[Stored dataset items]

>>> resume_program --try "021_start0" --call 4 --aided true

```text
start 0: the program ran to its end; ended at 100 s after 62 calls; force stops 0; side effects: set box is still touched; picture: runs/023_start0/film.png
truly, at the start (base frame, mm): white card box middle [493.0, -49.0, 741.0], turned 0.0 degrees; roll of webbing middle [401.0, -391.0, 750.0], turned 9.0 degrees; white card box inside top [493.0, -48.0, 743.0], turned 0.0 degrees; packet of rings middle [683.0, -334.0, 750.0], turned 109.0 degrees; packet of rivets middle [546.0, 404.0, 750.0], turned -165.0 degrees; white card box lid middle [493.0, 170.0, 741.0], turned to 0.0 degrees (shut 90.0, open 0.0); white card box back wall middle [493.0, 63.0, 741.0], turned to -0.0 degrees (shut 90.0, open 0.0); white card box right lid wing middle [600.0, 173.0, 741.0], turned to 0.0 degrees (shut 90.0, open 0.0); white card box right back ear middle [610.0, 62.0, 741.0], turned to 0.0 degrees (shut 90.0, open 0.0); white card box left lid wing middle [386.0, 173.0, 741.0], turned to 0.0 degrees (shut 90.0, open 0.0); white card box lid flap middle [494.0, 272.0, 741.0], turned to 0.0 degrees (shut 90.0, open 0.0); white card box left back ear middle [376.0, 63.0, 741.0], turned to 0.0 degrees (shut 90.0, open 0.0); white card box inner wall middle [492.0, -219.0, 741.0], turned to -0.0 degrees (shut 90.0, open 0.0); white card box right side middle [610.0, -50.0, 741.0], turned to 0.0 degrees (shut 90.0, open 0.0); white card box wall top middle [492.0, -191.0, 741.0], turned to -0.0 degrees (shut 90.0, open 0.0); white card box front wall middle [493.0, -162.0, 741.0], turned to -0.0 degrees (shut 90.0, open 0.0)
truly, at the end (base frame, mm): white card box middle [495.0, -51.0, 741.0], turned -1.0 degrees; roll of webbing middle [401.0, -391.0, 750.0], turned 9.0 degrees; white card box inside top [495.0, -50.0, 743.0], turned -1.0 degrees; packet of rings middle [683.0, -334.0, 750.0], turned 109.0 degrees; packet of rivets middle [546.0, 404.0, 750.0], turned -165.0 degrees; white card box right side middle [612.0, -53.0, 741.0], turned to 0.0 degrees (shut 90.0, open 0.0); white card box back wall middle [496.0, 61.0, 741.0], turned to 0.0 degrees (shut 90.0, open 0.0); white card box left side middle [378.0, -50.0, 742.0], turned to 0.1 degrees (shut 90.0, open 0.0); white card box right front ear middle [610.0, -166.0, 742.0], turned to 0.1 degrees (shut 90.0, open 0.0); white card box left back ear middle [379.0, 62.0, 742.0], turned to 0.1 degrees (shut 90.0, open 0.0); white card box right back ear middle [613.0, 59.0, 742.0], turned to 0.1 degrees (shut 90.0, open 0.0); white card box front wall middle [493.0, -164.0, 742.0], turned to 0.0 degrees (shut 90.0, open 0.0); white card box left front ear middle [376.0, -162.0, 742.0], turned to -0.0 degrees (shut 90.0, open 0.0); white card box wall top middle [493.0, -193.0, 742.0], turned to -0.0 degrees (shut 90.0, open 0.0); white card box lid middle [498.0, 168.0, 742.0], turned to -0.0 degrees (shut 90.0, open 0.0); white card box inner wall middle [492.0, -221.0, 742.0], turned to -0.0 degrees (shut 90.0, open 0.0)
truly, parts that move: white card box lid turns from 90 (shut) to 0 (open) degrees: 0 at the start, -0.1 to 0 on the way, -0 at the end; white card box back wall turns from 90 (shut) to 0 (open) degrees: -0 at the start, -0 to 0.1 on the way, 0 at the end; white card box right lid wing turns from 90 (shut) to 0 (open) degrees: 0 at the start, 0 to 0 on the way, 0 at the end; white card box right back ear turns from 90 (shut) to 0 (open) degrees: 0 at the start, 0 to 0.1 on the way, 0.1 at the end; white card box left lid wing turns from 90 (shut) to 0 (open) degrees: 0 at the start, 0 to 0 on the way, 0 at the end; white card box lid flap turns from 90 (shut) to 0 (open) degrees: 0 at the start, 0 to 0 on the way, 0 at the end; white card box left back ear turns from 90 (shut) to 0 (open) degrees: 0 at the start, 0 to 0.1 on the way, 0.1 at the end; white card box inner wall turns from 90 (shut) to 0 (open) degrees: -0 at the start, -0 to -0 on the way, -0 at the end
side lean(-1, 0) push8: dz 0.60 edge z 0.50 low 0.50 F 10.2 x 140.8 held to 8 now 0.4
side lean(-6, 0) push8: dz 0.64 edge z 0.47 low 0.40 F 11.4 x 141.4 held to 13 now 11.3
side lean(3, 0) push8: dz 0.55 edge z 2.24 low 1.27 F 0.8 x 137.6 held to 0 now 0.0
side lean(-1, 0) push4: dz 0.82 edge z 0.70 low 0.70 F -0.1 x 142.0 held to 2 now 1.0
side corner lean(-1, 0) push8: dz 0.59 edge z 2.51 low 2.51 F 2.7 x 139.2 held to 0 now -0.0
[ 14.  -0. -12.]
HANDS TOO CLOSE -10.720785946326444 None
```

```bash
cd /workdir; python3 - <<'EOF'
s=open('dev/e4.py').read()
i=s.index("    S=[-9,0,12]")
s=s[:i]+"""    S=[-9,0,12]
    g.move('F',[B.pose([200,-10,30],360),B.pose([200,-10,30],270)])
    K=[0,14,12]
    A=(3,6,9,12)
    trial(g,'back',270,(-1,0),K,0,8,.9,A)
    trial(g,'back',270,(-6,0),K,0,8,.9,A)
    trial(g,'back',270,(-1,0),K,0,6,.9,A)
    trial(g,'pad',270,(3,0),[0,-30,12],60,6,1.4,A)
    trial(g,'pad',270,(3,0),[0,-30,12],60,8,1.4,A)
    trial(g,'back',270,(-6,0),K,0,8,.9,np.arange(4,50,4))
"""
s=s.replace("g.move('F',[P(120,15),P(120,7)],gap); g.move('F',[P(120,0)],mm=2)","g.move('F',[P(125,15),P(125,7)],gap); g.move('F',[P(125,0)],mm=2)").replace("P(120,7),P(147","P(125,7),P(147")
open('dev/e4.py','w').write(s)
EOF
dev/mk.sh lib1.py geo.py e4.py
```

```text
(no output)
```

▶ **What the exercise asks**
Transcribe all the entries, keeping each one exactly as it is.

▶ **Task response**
>>> resume_program --try "021_start0" --call 4 --aided true

```text
start 0: the program ran to its end; ended at 100 s after 62 calls; force stops 0; side effects: set box is still touched; picture: runs/023_start0/film.png
truly, at the start (base frame, mm): white card box middle [493.0, -49.0, 741.0], turned 0.0 degrees; roll of webbing middle [401.0, -391.0, 750.0], turned 9.0 degrees; white card box inside top [493.0, -48.0, 743.0], turned 0.0 degrees; packet of rings middle [683.0, -334.0, 750.0], turned 109.0 degrees; packet of rivets middle [546.0, 404.0, 750.0], turned -165.0 degrees; white card box lid middle [493.0, 170.0, 741.0], turned to 0.0 degrees (shut 90.0, open 0.0); white card box back wall middle [493.0, 63.0, 741.0], turned to -0.0 degrees (shut 90.0, open 0.0); white card box right lid wing middle [600.0, 173.0, 741.0], turned to 0.0 degrees (shut 90.0, open 0.0); white card box right back ear middle [610.0, 62.0, 741.0], turned to 0.0 degrees (shut 90.0, open 0.0); white card box left lid wing middle [386.0, 173.0, 741.0], turned to 0.0 degrees (shut 90.0, open 0.0); white card box lid flap middle [494.0, 272.0, 741.0], turned to 0.0 degrees (shut 90.0, open 0.0); white card box left back ear middle [376.0, 63.0, 741.0], turned to 0.0 degrees (shut 90.0, open 0.0); white card box inner wall middle [492.0, -219.0, 741.0], turned to -0.0 degrees (shut 90.0, open 0.0); white card box right side middle [610.0, -50.0, 741.0], turned to 0.0 degrees (shut 90.0, open 0.0); white card box wall top middle [492.0, -191.0, 741.0], turned to -0.0 degrees (shut 90.0, open 0.0); white card box front wall middle [493.0, -162.0, 741.0], turned to -0.0 degrees (shut 90.0, open 0.0)
truly, at the end (base frame, mm): white card box middle [495.0, -51.0, 741.0], turned -1.0 degrees; roll of webbing middle [401.0, -391.0, 750.0], turned 9.0 degrees; white card box inside top [495.0, -50.0, 743.0], turned -1.0 degrees; packet of rings middle [683.0, -334.0, 750.0], turned 109.0 degrees; packet of rivets middle [546.0, 404.0, 750.0], turned -165.0 degrees; white card box right side middle [612.0, -53.0, 741.0], turned to 0.0 degrees (shut 90.0, open 0.0); white card box back wall middle [496.0, 61.0, 741.0], turned to 0.0 degrees (shut 90.0, open 0.0); white card box left side middle [378.0, -50.0, 742.0], turned to 0.1 degrees (shut 90.0, open 0.0); white card box right front ear middle [610.0, -166.0, 742.0], turned to 0.1 degrees (shut 90.0, open 0.0); white card box left back ear middle [379.0, 62.0, 742.0], turned to 0.1 degrees (shut 90.0, open 0.0); white card box right back ear middle [613.0, 59.0, 742.0], turned to 0.1 degrees (shut 90.0, open 0.0); white card box front wall middle [493.0, -164.0, 742.0], turned to 0.0 degrees (shut 90.0, open 0.0); white card box left front ear middle [376.0, -162.0, 742.0], turned to -0.0 degrees (shut 90.0, open 0.0); white card box wall top middle [493.0, -193.0, 742.0], turned to -0.0 degrees (shut 90.0, open 0.0); white card box lid middle [498.0, 168.0, 742.0], turned to -0.0 degrees (shut 90.0, open 0.0); white card box inner wall middle [492.0, -221.0, 742.0], turned to -0.0 degrees (shut 90.0, open 0.0)
truly, parts that move: white card box lid turns from 90 (shut) to 0 (open) degrees: 0 at the start, -0.1 to 0 on the way, -0 at the end; white card box back wall turns from 90 (shut) to 0 (open) degrees: -0 at the start, -0 to 0.1 on the way, 0 at the end; white card box right lid wing turns from 90 (shut) to 0 (open) degrees: 0 at the start, 0 to 0 on the way, 0 at the end; white card box right back ear turns from 90 (shut) to 0 (open) degrees: 0 at the start, 0 to 0.1 on the way, 0.1 at the end; white card box left lid wing turns from 90 (shut) to 0 (open) degrees: 0 at the start, 0 to 0 on the way, 0 at the end; white card box lid flap turns from 90 (shut) to 0 (open) degrees: 0 at the start, 0 to 0 on the way, 0 at the end; white card box left back ear turns from 90 (shut) to 0 (open) degrees: 0 at the start, 0 to 0.1 on the way, 0.1 at the end; white card box inner wall turns from 90 (shut) to 0 (open) degrees: -0 at the start, -0 to -0 on the way, -0 at the end
side lean(-1, 0) push8: dz 0.60 edge z 0.50 low 0.50 F 10.2 x 140.8 held to 8 now 0.4
side lean(-6, 0) push8: dz 0.64 edge z 0.47 low 0.40 F 11.4 x 141.4 held to 13 now 11.3
side lean(3, 0) push8: dz 0.55 edge z 2.24 low 1.27 F 0.8 x 137.6 held to 0 now 0.0
side lean(-1, 0) push4: dz 0.82 edge z 0.70 low 0.70 F -0.1 x 142.0 held to 2 now 1.0
side corner lean(-1, 0) push8: dz 0.59 edge z 2.51 low 2.51 F 2.7 x 139.2 held to 0 now -0.0
[ 14.  -0. -12.]
HANDS TOO CLOSE -10.720785946326444 None
```

```bash
cd /workdir; python3 - <<'EOF'
s=open('dev/e4.py').read()
i=s.index("    S=[-9,0,12]")
s=s[:i]+"""    S=[-9,0,12]
    g.move('F',[B.pose([200,-10,30],360),B.pose([200,-10,30],270)])
    K=[0,14,12]
    A=(3,6,9,12)
    trial(g,'back',270,(-1,0),K,0,8,.9,A)
    trial(g,'back',270,(-6,0),K,0,8,.9,A)
    trial(g,'back',270,(-1,0),K,0,6,.9,A)
    trial(g,'pad',270,(3,0),[0,-30,12],60,6,1.4,A)
    trial(g,'pad',270,(3,0),[0,-30,12],60,8,1.4,A)
    trial(g,'back',270,(-6,0),K,0,8,.9,np.arange(4,50,4))
"""
s=s.replace("g.move('F',[P(120,15),P(120,7)],gap); g.move('F',[P(120,0)],mm=2)","g.move('F',[P(125,15),P(125,7)],gap); g.move('F',[P(125,0)],mm=2)").replace("P(120,7),P(147","P(125,7),P(147")
open('dev/e4.py','w').write(s)
EOF
dev/mk.sh lib1.py geo.py e4.py
```

```text
(no output)
```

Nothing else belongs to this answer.